5 - Liesegang Rings
Published online by Cambridge University Press: 06 January 2010
Summary
Crystal growth in gels has been a subject of intense interest for many years, but the process has remained a laboratory research activity. Certainly, it has not (or, shall we delicately say, not yet) given rise to a new industry, but it is nevertheless recognized as useful. In contrast, it would until quite recently have been necessary to admit that Liesegang Ring formation, for all its aesthetic merits, has yet to find its practical niche. One would have had to argue (as, indeed, one still does) that the study of this beautiful phenomenon is instructive in a general way, and it is its own justification. However, a new possibility has emerged which changes this position, namely that of designing anisotropic ceramics with Liesegang microstructures. This is a potentially potent technology but, of course, outside the immediate context of ‘crystal growth in gels.’
R. E. Liesegang
A tribute, first, to the discoverer who gave this set of phenomena his name.
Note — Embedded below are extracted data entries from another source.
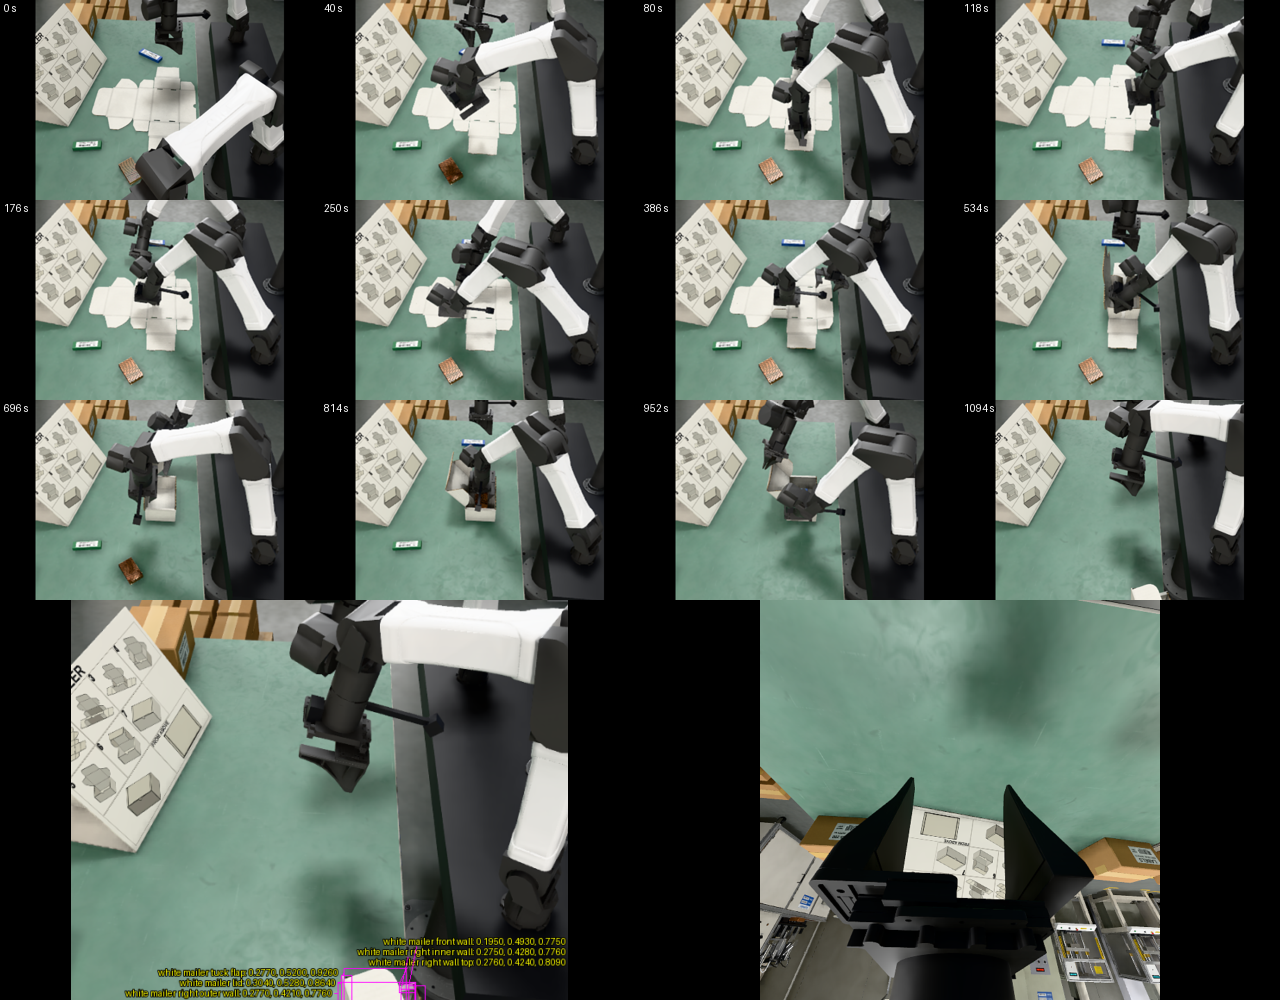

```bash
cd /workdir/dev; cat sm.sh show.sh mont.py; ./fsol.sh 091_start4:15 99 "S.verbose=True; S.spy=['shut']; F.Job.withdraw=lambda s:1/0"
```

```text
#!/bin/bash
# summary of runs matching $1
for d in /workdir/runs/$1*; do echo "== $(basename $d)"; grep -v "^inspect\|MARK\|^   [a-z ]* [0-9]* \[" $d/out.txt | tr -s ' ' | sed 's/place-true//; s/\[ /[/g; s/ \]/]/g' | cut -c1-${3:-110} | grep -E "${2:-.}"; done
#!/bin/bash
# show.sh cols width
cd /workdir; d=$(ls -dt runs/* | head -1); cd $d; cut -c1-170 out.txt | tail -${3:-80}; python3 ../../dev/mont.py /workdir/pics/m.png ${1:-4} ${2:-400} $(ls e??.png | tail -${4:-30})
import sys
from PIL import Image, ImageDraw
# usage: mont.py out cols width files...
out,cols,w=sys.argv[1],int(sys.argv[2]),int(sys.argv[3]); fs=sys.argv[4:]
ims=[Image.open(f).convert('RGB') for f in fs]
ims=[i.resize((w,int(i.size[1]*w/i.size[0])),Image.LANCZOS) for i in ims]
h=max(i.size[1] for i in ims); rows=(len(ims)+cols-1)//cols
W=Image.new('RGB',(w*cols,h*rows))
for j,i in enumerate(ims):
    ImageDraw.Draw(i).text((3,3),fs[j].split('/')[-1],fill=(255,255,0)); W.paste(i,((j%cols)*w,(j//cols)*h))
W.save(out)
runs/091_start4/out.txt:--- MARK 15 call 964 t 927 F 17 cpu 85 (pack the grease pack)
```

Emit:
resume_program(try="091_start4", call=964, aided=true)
Somehow the name Liesegang has an ancient ring, and it is tempting to believe that its owner was one of the earliest chemical pioneers. In fact, Raphael Eduard Liesegang (born 1869) was as much a physicist as he was a chemist, though it was never easy to classify him into any professional niche. He lived until 1947, and did many things in his lifetime that would make a modern scientist recoil in awe. Thus, for instance, he wrote one of the earliest papers on the possibility of television (in 1891, and before the discovery of electrons), was active as a bacteriologist, contributed to chromosome theory and to the beginnings of paper chromatography, not forgetting the properties of aerosols and gelatins, the origins of silicosis, the mechanism of the photographic process in black-and-white and color (1889).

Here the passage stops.